Said it wrong.  Just performing a simple 'su' is what
I meant.  Drives me crazy to not see when I'm
running a root shell.  For awhile I kept setting
PS1 manually after 'su', but that's truly a pain.
Loaded up the old 'ksh' and it works like a charm.

>> However I'm sticking with RHEL 4.x 'ksh' ...
>> ... Looks to me like 'ksh' is not really being
>> maintained so older is better.
>
>FYI, older ksh in RHEL-4.x is in fact pdksh with no upstream development for
>last ten years
>
>ksh in RHEL-5.x has still active upstream at
>http://www.research.att.com/sw/download/

Well older is truly better then.  Actually the main reason
I use 'ksh' is I dislike the editor key binding in 'bash'
and haven't taken the time yet to create a 'readline'
configuration to set key preferences I'm used to.

Annoying that 'ash' was dropped from RHEL5 as well.
It's super-lightweight and useful at times--maintained
or not maintained.  So I install the old RPM for that.
Comment 22 Michal Hlavinka 2009-04-09 05:25:09 EDT
(In reply to comment #21)
> >> new version of 'ksh' fails to set PS1='# ' after a SUID root.
> >
> >what way are you trying to set PS1 ?
> 
> Said it wrong.  Just performing a simple 'su' is what
> I meant.  Drives me crazy to not see when I'm
> running a root shell.  For awhile I kept setting
> PS1 manually after 'su', but that's truly a pain.
> Loaded up the old 'ksh' and it works like a charm.

I have /bin/bash as default shell, so I've tested it with
su --shell=/bin/ksh
and
su - --shell=/bin/ksh

and both worked for me.

Then I've changed default shell for root in /etc/passwd 
and using 'su' and 'su -' also works for me.

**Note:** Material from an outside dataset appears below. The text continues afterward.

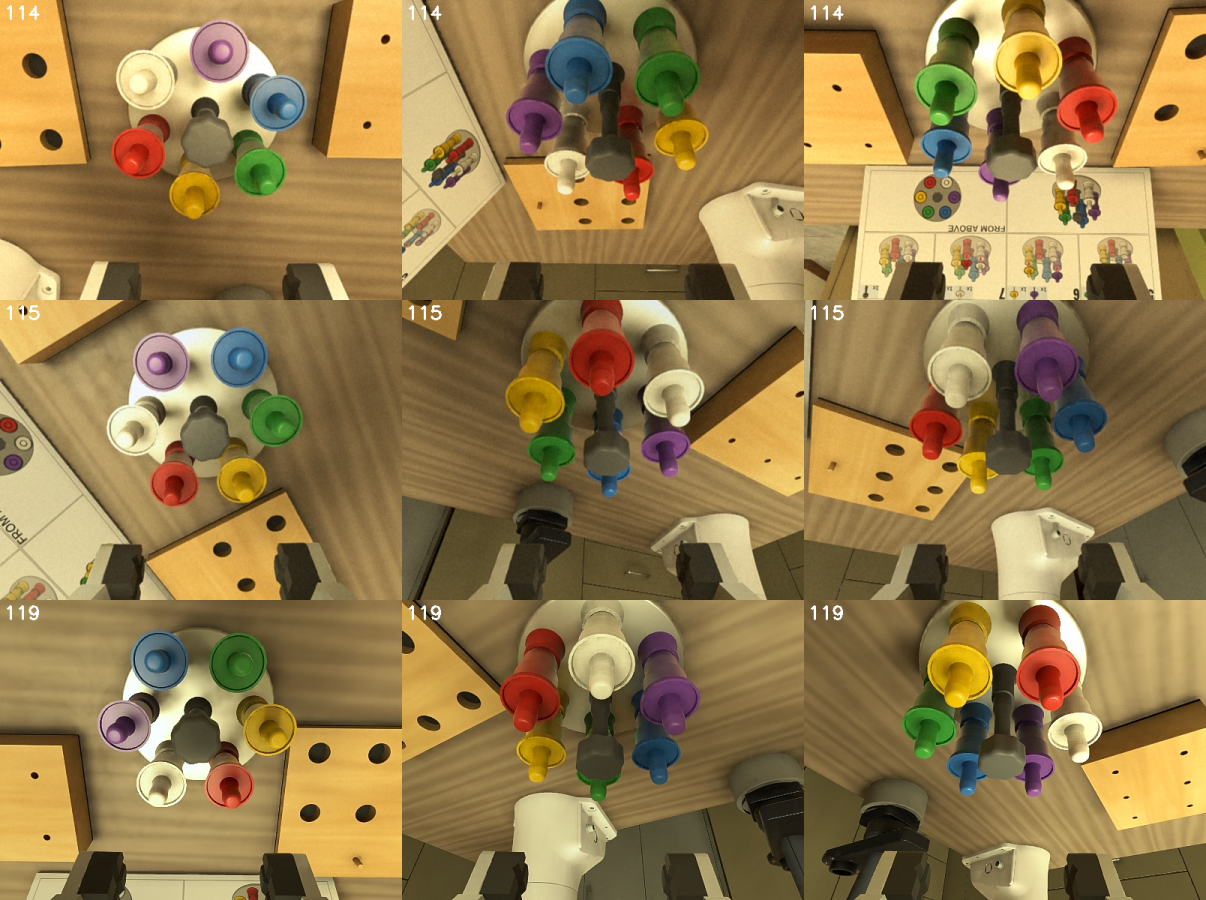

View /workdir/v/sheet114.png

Tested in rhel-5.3 using ksh-20080202-2.el5
Comment 23 starlight 2009-04-09 09:42:50 EDT
The indicated test works the same here.

Problem appears when 'ksh' is the default
shell for an account.  Then the # prompt
does not appear after a plain, parameterless
'su' command.
Comment 24 Michal Hlavinka 2009-04-09 10:31:11 EDT
I've created user kshuser, set default shell to ksh in /etc/passwd and set default shell to ksh for root. For kshuser I get '$' prompt and after 'su' it changes to '#'.

tested in rhel-5.3

what way do you use it?
Comment 25 starlight 2009-04-09 11:02:20 EDT
Figured out the problem results from setting

   PS1='$ '
   EXPORT PS1

in .profile.


If an exported PS1 variable is present, 'su'
keeps that value instead of establishing a #

Also determined that SHELL=/bin/ksh is all that's
needed.  Doesn't have to be the account shell.
Comment 26 starlight 2009-04-11 20:34:25 EDT
Just noticed I overlooked my 'su' script (forgot I had
it; has a 2002 creation date):

/bin/su -m ${@}

So I have the -m (retain enviorment switch on the 'su' line.
This usually keeps almost all of the environment, but
replaces the value of PS1 with '# ' regardless.  The new
'ksh' version seems to just keep everything the same.